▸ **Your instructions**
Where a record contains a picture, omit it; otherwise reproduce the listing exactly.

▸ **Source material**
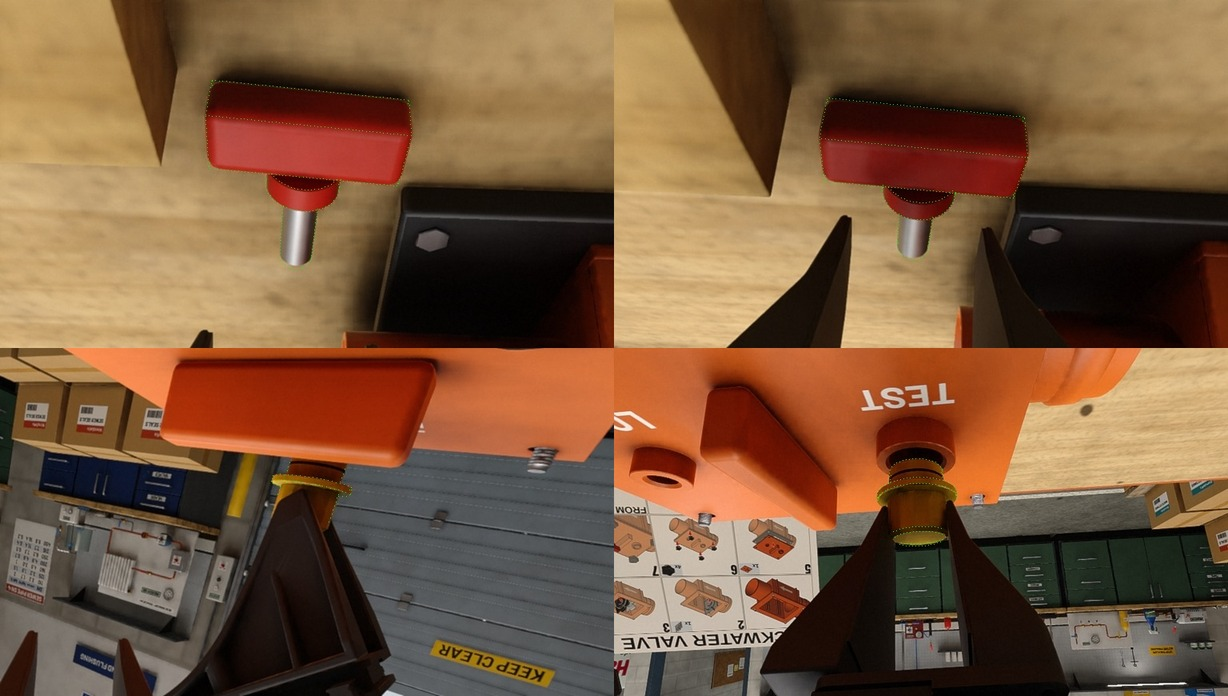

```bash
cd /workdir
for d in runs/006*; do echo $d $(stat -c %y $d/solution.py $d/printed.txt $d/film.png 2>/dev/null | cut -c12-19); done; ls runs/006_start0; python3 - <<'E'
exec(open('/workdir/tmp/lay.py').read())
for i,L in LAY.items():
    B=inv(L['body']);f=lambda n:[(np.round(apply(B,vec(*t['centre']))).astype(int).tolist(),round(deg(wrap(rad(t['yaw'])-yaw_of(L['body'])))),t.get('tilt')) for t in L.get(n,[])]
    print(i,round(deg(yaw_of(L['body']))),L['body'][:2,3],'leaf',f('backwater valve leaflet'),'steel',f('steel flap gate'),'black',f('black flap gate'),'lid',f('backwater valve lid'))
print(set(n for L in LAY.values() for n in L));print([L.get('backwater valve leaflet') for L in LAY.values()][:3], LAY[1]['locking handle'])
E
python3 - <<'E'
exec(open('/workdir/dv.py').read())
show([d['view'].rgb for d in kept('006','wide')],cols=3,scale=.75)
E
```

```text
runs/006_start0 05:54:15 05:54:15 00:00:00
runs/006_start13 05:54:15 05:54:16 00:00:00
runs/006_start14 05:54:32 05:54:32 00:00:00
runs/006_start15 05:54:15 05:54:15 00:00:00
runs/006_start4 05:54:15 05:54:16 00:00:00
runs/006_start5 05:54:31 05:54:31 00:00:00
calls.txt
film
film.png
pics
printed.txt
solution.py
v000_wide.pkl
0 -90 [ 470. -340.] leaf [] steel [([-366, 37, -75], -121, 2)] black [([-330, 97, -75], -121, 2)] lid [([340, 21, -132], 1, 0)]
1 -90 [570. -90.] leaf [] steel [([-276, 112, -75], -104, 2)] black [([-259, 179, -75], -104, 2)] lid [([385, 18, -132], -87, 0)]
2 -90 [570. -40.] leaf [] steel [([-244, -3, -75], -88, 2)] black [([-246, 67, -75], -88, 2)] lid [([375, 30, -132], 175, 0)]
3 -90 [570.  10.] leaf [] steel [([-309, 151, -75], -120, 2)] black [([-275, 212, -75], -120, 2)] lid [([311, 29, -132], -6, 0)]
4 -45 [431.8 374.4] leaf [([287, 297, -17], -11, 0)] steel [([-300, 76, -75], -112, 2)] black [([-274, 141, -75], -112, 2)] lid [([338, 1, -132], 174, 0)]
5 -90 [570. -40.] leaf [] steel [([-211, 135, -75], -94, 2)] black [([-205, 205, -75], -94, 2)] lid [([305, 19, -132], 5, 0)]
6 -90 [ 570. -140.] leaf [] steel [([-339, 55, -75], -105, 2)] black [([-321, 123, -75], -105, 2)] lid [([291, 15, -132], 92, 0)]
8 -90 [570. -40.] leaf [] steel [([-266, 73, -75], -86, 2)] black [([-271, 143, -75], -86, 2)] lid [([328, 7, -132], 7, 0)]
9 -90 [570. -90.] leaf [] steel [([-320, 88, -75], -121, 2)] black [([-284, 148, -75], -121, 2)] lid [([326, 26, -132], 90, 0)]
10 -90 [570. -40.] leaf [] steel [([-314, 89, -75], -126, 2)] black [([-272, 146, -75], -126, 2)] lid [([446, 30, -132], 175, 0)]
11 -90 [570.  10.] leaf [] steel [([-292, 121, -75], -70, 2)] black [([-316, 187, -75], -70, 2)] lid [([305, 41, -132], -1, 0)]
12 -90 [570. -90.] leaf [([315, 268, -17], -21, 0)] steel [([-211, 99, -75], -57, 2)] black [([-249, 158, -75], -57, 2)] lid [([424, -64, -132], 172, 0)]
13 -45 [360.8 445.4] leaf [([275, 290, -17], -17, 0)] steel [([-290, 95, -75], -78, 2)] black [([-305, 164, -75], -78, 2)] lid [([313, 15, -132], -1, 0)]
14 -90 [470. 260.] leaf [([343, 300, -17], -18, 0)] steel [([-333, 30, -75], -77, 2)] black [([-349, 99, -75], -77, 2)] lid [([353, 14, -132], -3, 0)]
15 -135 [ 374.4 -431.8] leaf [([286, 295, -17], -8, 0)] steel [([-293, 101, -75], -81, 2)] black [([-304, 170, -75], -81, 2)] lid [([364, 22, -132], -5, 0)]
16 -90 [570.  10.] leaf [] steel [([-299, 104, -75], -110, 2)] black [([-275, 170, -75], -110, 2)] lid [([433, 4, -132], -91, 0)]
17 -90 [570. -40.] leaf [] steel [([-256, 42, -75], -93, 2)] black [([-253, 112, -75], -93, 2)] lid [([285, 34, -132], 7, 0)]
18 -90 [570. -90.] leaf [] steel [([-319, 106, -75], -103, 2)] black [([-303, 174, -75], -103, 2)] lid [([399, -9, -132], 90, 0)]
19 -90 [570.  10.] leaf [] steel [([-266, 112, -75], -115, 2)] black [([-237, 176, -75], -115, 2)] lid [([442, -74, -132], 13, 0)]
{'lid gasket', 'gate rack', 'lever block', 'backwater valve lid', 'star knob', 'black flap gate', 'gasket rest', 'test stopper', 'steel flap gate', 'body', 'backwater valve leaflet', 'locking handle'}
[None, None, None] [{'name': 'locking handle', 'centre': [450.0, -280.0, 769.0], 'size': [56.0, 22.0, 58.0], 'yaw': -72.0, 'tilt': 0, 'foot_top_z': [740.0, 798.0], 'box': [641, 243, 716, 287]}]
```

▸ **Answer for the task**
```bash
cd /workdir
for d in runs/006*; do echo $d $(stat -c %y $d/solution.py $d/printed.txt $d/film.png 2>/dev/null | cut -c12-19); done; ls runs/006_start0; python3 - <<'E'
exec(open('/workdir/tmp/lay.py').read())
for i,L in LAY.items():
    B=inv(L['body']);f=lambda n:[(np.round(apply(B,vec(*t['centre']))).astype(int).tolist(),round(deg(wrap(rad(t['yaw'])-yaw_of(L['body'])))),t.get('tilt')) for t in L.get(n,[])]
    print(i,round(deg(yaw_of(L['body']))),L['body'][:2,3],'leaf',f('backwater valve leaflet'),'steel',f('steel flap gate'),'black',f('black flap gate'),'lid',f('backwater valve lid'))
print(set(n for L in LAY.values() for n in L));print([L.get('backwater valve leaflet') for L in LAY.values()][:3], LAY[1]['locking handle'])
E
python3 - <<'E'
exec(open('/workdir/dv.py').read())
show([d['view'].rgb for d in kept('006','wide')],cols=3,scale=.75)
E
```

```text
runs/006_start0 05:54:15 05:54:15 00:00:00
runs/006_start13 05:54:15 05:54:16 00:00:00
runs/006_start14 05:54:32 05:54:32 00:00:00
runs/006_start15 05:54:15 05:54:15 00:00:00
runs/006_start4 05:54:15 05:54:16 00:00:00
runs/006_start5 05:54:31 05:54:31 00:00:00
calls.txt
film
film.png
pics
printed.txt
solution.py
v000_wide.pkl
0 -90 [ 470. -340.] leaf [] steel [([-366, 37, -75], -121, 2)] black [([-330, 97, -75], -121, 2)] lid [([340, 21, -132], 1, 0)]
1 -90 [570. -90.] leaf [] steel [([-276, 112, -75], -104, 2)] black [([-259, 179, -75], -104, 2)] lid [([385, 18, -132], -87, 0)]
2 -90 [570. -40.] leaf [] steel [([-244, -3, -75], -88, 2)] black [([-246, 67, -75], -88, 2)] lid [([375, 30, -132], 175, 0)]
3 -90 [570.  10.] leaf [] steel [([-309, 151, -75], -120, 2)] black [([-275, 212, -75], -120, 2)] lid [([311, 29, -132], -6, 0)]
4 -45 [431.8 374.4] leaf [([287, 297, -17], -11, 0)] steel [([-300, 76, -75], -112, 2)] black [([-274, 141, -75], -112, 2)] lid [([338, 1, -132], 174, 0)]
5 -90 [570. -40.] leaf [] steel [([-211, 135, -75], -94, 2)] black [([-205, 205, -75], -94, 2)] lid [([305, 19, -132], 5, 0)]
6 -90 [ 570. -140.] leaf [] steel [([-339, 55, -75], -105, 2)] black [([-321, 123, -75], -105, 2)] lid [([291, 15, -132], 92, 0)]
8 -90 [570. -40.] leaf [] steel [([-266, 73, -75], -86, 2)] black [([-271, 143, -75], -86, 2)] lid [([328, 7, -132], 7, 0)]
9 -90 [570. -90.] leaf [] steel [([-320, 88, -75], -121, 2)] black [([-284, 148, -75], -121, 2)] lid [([326, 26, -132], 90, 0)]
10 -90 [570. -40.] leaf [] steel [([-314, 89, -75], -126, 2)] black [([-272, 146, -75], -126, 2)] lid [([446, 30, -132], 175, 0)]
11 -90 [570.  10.] leaf [] steel [([-292, 121, -75], -70, 2)] black [([-316, 187, -75], -70, 2)] lid [([305, 41, -132], -1, 0)]
12 -90 [570. -90.] leaf [([315, 268, -17], -21, 0)] steel [([-211, 99, -75], -57, 2)] black [([-249, 158, -75], -57, 2)] lid [([424, -64, -132], 172, 0)]
13 -45 [360.8 445.4] leaf [([275, 290, -17], -17, 0)] steel [([-290, 95, -75], -78, 2)] black [([-305, 164, -75], -78, 2)] lid [([313, 15, -132], -1, 0)]
14 -90 [470. 260.] leaf [([343, 300, -17], -18, 0)] steel [([-333, 30, -75], -77, 2)] black [([-349, 99, -75], -77, 2)] lid [([353, 14, -132], -3, 0)]
15 -135 [ 374.4 -431.8] leaf [([286, 295, -17], -8, 0)] steel [([-293, 101, -75], -81, 2)] black [([-304, 170, -75], -81, 2)] lid [([364, 22, -132], -5, 0)]
16 -90 [570.  10.] leaf [] steel [([-299, 104, -75], -110, 2)] black [([-275, 170, -75], -110, 2)] lid [([433, 4, -132], -91, 0)]
17 -90 [570. -40.] leaf [] steel [([-256, 42, -75], -93, 2)] black [([-253, 112, -75], -93, 2)] lid [([285, 34, -132], 7, 0)]
18 -90 [570. -90.] leaf [] steel [([-319, 106, -75], -103, 2)] black [([-303, 174, -75], -103, 2)] lid [([399, -9, -132], 90, 0)]
19 -90 [570.  10.] leaf [] steel [([-266, 112, -75], -115, 2)] black [([-237, 176, -75], -115, 2)] lid [([442, -74, -132], 13, 0)]
{'lid gasket', 'gate rack', 'lever block', 'backwater valve lid', 'star knob', 'black flap gate', 'gasket rest', 'test stopper', 'steel flap gate', 'body', 'backwater valve leaflet', 'locking handle'}
[None, None, None] [{'name': 'locking handle', 'centre': [450.0, -280.0, 769.0], 'size': [56.0, 22.0, 58.0], 'yaw': -72.0, 'tilt': 0, 'foot_top_z': [740.0, 798.0], 'box': [641, 243, 716, 287]}]
```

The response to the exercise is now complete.